ブリンケン米国務長官は20日の米CBSテレビで、バイデン氏がロシアのウクライナ侵攻を阻止するためプーチン氏といつでも会談する用意があると明らかにしていた。「戦車や飛行機が動員され、侵攻が完全に始まるまではできる限りのことをやる」と述べた。

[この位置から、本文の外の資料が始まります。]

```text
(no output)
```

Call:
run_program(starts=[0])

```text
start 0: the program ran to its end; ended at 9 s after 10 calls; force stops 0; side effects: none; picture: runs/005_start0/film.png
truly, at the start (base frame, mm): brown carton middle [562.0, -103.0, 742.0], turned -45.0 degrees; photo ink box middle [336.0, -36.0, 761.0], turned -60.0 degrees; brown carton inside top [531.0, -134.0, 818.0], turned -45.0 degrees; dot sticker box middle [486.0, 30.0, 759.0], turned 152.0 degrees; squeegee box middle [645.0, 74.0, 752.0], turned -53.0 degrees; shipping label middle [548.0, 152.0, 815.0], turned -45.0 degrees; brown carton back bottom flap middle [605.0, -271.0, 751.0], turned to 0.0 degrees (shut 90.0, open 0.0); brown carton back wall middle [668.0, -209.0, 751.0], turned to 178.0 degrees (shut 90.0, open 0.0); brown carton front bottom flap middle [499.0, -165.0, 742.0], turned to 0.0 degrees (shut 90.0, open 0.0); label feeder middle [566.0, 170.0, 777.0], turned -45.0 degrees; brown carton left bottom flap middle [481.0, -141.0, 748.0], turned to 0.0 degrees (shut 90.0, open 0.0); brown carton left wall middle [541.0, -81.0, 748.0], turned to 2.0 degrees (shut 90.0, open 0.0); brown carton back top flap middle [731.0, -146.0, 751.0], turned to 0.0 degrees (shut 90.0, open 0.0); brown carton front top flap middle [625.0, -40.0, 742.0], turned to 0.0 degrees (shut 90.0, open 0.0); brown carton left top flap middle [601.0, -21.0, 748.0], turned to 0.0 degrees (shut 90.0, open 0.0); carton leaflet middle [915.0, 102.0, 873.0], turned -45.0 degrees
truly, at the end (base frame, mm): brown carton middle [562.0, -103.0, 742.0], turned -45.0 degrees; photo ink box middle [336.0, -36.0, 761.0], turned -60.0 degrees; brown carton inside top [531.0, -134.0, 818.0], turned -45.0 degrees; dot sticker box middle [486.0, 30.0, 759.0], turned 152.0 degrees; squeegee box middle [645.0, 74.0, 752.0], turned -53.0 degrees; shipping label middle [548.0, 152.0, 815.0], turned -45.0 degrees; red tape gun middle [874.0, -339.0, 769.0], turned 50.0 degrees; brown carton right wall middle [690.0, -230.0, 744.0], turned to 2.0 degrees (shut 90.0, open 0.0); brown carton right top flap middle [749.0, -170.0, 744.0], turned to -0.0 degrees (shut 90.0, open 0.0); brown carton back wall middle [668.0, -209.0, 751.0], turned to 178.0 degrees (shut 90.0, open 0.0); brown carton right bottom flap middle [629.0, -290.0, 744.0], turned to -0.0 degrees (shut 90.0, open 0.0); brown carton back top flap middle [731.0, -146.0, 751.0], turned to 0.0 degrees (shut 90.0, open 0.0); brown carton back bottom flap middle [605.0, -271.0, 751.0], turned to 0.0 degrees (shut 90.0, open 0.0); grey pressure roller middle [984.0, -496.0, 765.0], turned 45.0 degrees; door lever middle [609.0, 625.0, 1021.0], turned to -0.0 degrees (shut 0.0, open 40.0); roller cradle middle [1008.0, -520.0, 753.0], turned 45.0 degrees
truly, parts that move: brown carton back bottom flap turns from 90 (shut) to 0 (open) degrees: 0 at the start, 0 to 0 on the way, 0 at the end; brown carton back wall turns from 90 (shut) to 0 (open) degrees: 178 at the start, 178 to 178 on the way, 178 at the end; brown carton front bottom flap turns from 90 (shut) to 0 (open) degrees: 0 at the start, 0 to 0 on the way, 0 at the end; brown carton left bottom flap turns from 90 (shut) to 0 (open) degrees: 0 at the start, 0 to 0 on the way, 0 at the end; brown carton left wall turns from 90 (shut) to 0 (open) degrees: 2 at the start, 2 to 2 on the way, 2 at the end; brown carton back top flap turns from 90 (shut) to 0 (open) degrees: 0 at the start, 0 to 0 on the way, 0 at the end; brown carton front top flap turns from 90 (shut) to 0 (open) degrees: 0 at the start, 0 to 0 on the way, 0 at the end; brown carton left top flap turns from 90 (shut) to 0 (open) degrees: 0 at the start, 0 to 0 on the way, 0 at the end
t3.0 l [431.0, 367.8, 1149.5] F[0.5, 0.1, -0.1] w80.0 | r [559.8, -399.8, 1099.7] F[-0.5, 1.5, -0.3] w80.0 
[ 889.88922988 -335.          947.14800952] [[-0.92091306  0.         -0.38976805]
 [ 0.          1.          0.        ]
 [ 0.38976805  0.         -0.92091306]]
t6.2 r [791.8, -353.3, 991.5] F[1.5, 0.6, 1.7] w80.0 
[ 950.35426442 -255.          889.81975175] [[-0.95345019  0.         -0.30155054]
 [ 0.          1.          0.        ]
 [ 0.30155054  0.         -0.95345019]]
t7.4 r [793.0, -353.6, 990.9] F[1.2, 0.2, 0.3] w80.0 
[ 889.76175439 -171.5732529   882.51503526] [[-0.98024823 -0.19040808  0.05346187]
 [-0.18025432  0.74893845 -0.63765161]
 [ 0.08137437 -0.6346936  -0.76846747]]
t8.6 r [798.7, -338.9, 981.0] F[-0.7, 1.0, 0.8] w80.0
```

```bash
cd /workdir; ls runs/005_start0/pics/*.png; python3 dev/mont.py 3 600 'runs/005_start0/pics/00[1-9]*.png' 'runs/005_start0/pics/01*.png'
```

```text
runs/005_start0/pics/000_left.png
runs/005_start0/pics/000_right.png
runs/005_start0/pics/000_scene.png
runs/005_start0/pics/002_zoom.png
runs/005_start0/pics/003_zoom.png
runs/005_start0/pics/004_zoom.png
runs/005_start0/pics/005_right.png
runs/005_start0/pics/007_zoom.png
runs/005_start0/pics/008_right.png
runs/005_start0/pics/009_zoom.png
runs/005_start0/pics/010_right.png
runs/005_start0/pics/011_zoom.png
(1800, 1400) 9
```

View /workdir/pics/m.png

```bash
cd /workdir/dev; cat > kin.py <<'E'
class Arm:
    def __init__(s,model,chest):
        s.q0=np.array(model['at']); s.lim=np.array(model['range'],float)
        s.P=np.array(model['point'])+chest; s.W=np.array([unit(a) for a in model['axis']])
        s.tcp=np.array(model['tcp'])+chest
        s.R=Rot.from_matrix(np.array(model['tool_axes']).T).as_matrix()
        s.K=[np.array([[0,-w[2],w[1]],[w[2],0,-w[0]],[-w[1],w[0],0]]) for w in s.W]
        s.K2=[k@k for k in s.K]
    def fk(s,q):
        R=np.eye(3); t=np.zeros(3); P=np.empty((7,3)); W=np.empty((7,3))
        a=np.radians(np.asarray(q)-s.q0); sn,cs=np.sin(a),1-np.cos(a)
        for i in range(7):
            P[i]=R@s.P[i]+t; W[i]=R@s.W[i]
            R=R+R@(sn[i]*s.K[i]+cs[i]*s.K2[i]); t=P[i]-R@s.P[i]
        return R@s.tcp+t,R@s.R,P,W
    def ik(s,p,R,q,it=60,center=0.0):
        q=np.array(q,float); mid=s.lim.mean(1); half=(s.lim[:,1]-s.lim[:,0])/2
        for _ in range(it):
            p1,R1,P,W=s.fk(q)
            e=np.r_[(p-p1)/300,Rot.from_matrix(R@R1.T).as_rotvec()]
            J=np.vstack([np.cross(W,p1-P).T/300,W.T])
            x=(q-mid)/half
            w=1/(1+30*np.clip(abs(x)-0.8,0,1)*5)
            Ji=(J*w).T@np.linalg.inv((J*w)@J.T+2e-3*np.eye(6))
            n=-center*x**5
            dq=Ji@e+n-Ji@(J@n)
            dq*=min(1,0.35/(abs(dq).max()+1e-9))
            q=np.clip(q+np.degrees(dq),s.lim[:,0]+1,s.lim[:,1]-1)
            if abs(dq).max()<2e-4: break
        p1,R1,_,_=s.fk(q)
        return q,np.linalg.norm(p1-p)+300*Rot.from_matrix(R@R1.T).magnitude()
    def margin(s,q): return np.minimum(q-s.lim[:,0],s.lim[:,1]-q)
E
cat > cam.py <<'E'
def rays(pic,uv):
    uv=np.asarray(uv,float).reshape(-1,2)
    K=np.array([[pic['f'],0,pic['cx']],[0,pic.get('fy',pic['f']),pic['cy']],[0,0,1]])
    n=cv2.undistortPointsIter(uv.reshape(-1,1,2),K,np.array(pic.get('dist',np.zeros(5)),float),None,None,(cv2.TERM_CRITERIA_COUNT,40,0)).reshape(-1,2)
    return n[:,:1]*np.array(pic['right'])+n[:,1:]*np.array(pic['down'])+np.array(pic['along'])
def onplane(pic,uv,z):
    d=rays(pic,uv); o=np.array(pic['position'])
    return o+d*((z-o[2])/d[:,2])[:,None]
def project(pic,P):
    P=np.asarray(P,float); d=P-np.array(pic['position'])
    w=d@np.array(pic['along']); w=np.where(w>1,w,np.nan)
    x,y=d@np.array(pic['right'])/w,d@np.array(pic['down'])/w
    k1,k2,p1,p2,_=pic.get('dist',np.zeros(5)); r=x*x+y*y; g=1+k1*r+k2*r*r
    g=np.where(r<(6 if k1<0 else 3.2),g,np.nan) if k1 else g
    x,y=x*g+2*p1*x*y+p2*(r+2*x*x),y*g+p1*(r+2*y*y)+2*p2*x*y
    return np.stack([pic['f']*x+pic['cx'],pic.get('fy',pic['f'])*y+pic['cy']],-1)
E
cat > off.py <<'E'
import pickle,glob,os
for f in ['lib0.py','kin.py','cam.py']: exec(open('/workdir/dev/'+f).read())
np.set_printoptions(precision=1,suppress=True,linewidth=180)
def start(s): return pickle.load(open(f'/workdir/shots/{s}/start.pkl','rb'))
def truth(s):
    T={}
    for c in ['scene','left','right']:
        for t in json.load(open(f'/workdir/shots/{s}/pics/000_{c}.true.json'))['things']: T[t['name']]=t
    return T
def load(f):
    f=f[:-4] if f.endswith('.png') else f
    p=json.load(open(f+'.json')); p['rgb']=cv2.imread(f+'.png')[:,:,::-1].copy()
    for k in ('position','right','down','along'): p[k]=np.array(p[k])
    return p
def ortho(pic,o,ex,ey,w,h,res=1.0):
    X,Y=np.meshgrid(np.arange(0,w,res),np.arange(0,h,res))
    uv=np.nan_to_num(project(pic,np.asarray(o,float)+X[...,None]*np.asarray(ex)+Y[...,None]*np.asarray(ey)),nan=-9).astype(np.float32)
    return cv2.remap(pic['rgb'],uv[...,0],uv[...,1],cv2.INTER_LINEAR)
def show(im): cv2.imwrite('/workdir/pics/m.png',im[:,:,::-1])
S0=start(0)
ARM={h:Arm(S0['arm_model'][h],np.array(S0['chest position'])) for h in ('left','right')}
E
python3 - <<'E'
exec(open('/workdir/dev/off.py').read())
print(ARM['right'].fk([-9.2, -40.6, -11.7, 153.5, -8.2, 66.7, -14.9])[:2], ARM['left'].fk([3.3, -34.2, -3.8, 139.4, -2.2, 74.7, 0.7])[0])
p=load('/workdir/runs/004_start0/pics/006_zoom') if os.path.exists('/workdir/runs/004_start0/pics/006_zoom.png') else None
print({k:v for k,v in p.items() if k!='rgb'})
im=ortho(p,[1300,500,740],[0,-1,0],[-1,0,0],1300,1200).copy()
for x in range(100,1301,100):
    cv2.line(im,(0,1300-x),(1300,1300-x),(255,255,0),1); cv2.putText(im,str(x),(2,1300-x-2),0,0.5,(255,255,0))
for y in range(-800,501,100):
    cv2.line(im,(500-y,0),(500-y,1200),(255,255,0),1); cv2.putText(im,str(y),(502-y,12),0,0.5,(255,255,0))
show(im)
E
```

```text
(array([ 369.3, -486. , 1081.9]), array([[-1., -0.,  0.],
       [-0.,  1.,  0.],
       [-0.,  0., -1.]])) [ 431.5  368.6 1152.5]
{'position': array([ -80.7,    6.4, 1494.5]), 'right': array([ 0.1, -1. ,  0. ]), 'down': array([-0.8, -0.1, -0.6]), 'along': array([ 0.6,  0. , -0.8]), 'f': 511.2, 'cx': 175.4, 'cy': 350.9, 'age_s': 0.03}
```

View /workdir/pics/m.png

対面かオンラインかといった会談の形式は問わないとした。バイデン氏は18日に「プーチン氏が侵攻を決断したと確信している」と述べた一方で、外交での解決に望みをつないでいる。20日には、ホワイトハウスで国家安全保障会議(NSC)を開き、ウクライナの最新情勢について報告を受けた。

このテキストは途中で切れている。